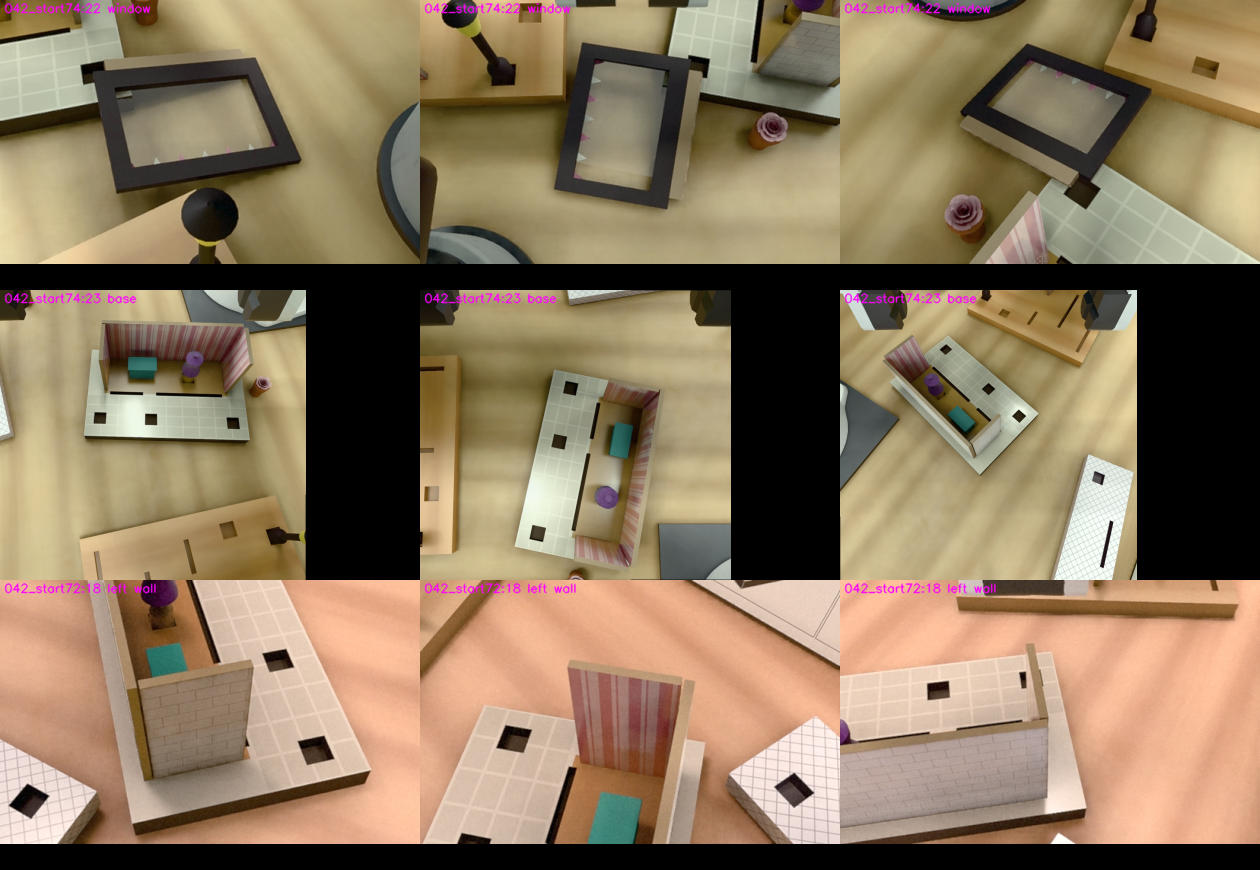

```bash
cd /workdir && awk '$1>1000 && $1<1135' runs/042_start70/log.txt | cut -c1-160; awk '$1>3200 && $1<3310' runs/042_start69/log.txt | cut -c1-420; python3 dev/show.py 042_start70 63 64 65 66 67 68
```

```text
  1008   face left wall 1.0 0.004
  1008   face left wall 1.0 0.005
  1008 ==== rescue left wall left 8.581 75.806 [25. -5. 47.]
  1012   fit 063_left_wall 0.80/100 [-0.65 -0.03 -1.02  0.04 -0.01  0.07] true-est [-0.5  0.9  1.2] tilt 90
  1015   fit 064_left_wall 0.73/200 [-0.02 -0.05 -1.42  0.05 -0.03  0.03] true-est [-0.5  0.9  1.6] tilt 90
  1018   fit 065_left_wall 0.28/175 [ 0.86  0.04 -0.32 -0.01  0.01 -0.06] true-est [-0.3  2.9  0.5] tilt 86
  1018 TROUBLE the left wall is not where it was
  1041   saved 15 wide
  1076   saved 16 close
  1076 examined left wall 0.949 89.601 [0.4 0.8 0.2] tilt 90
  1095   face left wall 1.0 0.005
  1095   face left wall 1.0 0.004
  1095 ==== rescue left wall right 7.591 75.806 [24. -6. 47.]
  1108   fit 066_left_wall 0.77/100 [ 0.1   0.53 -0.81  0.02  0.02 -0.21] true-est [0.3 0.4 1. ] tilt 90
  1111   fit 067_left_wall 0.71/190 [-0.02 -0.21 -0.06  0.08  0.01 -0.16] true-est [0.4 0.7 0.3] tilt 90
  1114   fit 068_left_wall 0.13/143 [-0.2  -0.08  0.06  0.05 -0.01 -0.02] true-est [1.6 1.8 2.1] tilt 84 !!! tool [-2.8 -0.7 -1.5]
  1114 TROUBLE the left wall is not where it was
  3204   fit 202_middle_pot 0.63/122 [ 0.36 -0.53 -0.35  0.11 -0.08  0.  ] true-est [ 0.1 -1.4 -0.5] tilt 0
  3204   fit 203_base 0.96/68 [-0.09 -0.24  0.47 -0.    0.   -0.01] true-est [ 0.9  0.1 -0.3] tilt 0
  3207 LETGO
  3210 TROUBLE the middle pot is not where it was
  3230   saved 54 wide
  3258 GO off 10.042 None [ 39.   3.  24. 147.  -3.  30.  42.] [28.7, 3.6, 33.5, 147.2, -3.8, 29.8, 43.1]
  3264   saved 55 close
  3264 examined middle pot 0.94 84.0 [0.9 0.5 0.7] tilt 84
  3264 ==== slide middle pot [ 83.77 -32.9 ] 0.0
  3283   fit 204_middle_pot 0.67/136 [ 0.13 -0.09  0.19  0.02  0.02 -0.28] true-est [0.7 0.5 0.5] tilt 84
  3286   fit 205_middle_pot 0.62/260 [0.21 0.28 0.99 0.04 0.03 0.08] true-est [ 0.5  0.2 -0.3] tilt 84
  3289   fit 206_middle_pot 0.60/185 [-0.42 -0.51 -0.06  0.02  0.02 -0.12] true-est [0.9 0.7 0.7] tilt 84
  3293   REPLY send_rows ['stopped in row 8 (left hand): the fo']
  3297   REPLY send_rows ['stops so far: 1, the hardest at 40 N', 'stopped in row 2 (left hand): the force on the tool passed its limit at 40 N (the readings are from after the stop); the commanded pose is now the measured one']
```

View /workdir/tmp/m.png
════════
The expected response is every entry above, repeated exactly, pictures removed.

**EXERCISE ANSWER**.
```bash
cd /workdir && awk '$1>1000 && $1<1135' runs/042_start70/log.txt | cut -c1-160; awk '$1>3200 && $1<3310' runs/042_start69/log.txt | cut -c1-420; python3 dev/show.py 042_start70 63 64 65 66 67 68
```

```text
  1008   face left wall 1.0 0.004
  1008   face left wall 1.0 0.005
  1008 ==== rescue left wall left 8.581 75.806 [25. -5. 47.]
  1012   fit 063_left_wall 0.80/100 [-0.65 -0.03 -1.02  0.04 -0.01  0.07] true-est [-0.5  0.9  1.2] tilt 90
  1015   fit 064_left_wall 0.73/200 [-0.02 -0.05 -1.42  0.05 -0.03  0.03] true-est [-0.5  0.9  1.6] tilt 90
  1018   fit 065_left_wall 0.28/175 [ 0.86  0.04 -0.32 -0.01  0.01 -0.06] true-est [-0.3  2.9  0.5] tilt 86
  1018 TROUBLE the left wall is not where it was
  1041   saved 15 wide
  1076   saved 16 close
  1076 examined left wall 0.949 89.601 [0.4 0.8 0.2] tilt 90
  1095   face left wall 1.0 0.005
  1095   face left wall 1.0 0.004
  1095 ==== rescue left wall right 7.591 75.806 [24. -6. 47.]
  1108   fit 066_left_wall 0.77/100 [ 0.1   0.53 -0.81  0.02  0.02 -0.21] true-est [0.3 0.4 1. ] tilt 90
  1111   fit 067_left_wall 0.71/190 [-0.02 -0.21 -0.06  0.08  0.01 -0.16] true-est [0.4 0.7 0.3] tilt 90
  1114   fit 068_left_wall 0.13/143 [-0.2  -0.08  0.06  0.05 -0.01 -0.02] true-est [1.6 1.8 2.1] tilt 84 !!! tool [-2.8 -0.7 -1.5]
  1114 TROUBLE the left wall is not where it was
  3204   fit 202_middle_pot 0.63/122 [ 0.36 -0.53 -0.35  0.11 -0.08  0.  ] true-est [ 0.1 -1.4 -0.5] tilt 0
  3204   fit 203_base 0.96/68 [-0.09 -0.24  0.47 -0.    0.   -0.01] true-est [ 0.9  0.1 -0.3] tilt 0
  3207 LETGO
  3210 TROUBLE the middle pot is not where it was
  3230   saved 54 wide
  3258 GO off 10.042 None [ 39.   3.  24. 147.  -3.  30.  42.] [28.7, 3.6, 33.5, 147.2, -3.8, 29.8, 43.1]
  3264   saved 55 close
  3264 examined middle pot 0.94 84.0 [0.9 0.5 0.7] tilt 84
  3264 ==== slide middle pot [ 83.77 -32.9 ] 0.0
  3283   fit 204_middle_pot 0.67/136 [ 0.13 -0.09  0.19  0.02  0.02 -0.28] true-est [0.7 0.5 0.5] tilt 84
  3286   fit 205_middle_pot 0.62/260 [0.21 0.28 0.99 0.04 0.03 0.08] true-est [ 0.5  0.2 -0.3] tilt 84
  3289   fit 206_middle_pot 0.60/185 [-0.42 -0.51 -0.06  0.02  0.02 -0.12] true-est [0.9 0.7 0.7] tilt 84
  3293   REPLY send_rows ['stopped in row 8 (left hand): the fo']
  3297   REPLY send_rows ['stops so far: 1, the hardest at 40 N', 'stopped in row 2 (left hand): the force on the tool passed its limit at 40 N (the readings are from after the stop); the commanded pose is now the measured one']
```

View /workdir/tmp/m.png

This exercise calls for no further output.